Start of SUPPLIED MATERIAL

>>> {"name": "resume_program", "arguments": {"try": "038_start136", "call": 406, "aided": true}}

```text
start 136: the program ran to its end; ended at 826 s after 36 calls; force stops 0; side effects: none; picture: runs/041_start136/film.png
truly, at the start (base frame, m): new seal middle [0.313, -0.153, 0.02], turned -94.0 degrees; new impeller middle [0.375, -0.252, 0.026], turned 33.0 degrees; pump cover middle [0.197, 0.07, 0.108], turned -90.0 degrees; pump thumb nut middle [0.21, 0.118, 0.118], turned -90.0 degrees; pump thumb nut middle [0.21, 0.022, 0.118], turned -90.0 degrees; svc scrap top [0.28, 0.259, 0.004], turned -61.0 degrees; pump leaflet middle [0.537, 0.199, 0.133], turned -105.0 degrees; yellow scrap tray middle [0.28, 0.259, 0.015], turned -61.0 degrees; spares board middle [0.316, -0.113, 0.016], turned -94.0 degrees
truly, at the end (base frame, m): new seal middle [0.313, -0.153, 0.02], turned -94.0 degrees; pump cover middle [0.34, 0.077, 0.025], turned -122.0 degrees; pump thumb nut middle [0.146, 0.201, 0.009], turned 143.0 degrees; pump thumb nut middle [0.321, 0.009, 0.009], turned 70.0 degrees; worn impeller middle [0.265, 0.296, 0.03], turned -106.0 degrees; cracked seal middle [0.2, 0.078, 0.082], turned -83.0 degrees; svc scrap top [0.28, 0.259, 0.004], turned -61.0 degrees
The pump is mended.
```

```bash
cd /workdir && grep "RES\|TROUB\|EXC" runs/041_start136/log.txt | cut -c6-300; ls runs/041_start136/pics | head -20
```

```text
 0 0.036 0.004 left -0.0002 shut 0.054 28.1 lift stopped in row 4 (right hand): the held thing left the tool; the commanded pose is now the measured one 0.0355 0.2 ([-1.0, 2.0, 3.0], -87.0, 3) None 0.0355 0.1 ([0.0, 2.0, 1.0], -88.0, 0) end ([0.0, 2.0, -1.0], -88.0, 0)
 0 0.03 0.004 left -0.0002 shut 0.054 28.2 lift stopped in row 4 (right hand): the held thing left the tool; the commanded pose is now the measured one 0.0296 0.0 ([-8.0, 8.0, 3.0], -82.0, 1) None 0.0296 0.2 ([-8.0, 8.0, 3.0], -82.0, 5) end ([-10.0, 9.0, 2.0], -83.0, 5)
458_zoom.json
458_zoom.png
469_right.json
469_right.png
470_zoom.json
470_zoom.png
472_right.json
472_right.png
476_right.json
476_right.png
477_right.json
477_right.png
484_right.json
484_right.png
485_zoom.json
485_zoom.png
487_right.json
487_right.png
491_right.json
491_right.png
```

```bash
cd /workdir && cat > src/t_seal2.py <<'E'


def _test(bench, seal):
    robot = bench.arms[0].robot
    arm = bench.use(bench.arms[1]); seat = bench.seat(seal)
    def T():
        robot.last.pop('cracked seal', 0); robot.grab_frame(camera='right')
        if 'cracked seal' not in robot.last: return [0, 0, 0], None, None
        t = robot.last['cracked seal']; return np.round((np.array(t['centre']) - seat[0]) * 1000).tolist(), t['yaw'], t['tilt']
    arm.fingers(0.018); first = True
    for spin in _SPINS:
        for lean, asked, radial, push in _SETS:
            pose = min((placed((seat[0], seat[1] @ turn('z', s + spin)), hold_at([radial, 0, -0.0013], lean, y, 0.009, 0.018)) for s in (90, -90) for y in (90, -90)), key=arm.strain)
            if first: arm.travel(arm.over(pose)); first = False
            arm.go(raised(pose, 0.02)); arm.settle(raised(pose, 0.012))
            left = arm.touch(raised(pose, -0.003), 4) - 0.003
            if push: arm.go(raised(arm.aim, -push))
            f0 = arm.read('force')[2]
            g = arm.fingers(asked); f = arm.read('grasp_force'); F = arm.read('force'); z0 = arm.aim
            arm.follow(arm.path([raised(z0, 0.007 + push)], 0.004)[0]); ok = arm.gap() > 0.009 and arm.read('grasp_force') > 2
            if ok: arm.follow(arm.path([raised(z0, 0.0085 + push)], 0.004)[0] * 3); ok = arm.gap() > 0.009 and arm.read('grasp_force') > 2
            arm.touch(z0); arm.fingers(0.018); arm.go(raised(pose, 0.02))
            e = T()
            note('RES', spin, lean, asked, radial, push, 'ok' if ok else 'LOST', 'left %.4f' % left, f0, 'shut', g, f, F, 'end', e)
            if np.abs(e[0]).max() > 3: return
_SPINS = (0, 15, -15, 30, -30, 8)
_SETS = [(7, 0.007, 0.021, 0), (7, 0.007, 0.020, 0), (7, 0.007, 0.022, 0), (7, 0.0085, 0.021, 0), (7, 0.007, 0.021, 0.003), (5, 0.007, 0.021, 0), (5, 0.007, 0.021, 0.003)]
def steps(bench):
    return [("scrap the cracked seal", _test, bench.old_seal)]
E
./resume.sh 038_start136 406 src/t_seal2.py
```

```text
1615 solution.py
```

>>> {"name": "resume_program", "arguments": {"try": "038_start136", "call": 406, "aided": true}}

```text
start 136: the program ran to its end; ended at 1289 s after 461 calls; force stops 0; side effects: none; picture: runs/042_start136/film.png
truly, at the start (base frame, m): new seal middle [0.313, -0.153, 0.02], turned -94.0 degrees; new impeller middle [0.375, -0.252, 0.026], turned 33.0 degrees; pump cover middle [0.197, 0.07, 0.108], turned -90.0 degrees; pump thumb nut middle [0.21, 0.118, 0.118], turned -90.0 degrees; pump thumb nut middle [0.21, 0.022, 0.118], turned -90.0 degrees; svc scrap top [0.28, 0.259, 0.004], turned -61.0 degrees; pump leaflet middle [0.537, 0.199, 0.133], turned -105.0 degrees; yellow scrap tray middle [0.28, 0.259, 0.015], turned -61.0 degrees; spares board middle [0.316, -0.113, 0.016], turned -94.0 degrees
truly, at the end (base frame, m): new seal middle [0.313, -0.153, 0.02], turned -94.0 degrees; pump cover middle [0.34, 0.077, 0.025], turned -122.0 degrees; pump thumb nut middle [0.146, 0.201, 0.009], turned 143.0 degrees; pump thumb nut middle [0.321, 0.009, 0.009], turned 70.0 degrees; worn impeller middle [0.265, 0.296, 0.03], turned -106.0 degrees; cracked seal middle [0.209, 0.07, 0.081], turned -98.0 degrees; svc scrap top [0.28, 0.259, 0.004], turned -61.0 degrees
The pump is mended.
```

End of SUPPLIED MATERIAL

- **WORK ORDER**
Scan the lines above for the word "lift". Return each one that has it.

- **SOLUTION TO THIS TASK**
 0 0.036 0.004 left -0.0002 shut 0.054 28.1 lift stopped in row 4 (right hand): the held thing left the tool; the commanded pose is now the measured one 0.0355 0.2 ([-1.0, 2.0, 3.0], -87.0, 3) None 0.0355 0.1 ([0.0, 2.0, 1.0], -88.0, 0) end ([0.0, 2.0, -1.0], -88.0, 0)
 0 0.03 0.004 left -0.0002 shut 0.054 28.2 lift stopped in row 4 (right hand): the held thing left the tool; the commanded pose is now the measured one 0.0296 0.0 ([-8.0, 8.0, 3.0], -82.0, 1) None 0.0296 0.2 ([-8.0, 8.0, 3.0], -82.0, 5) end ([-10.0, 9.0, 2.0], -83.0, 5)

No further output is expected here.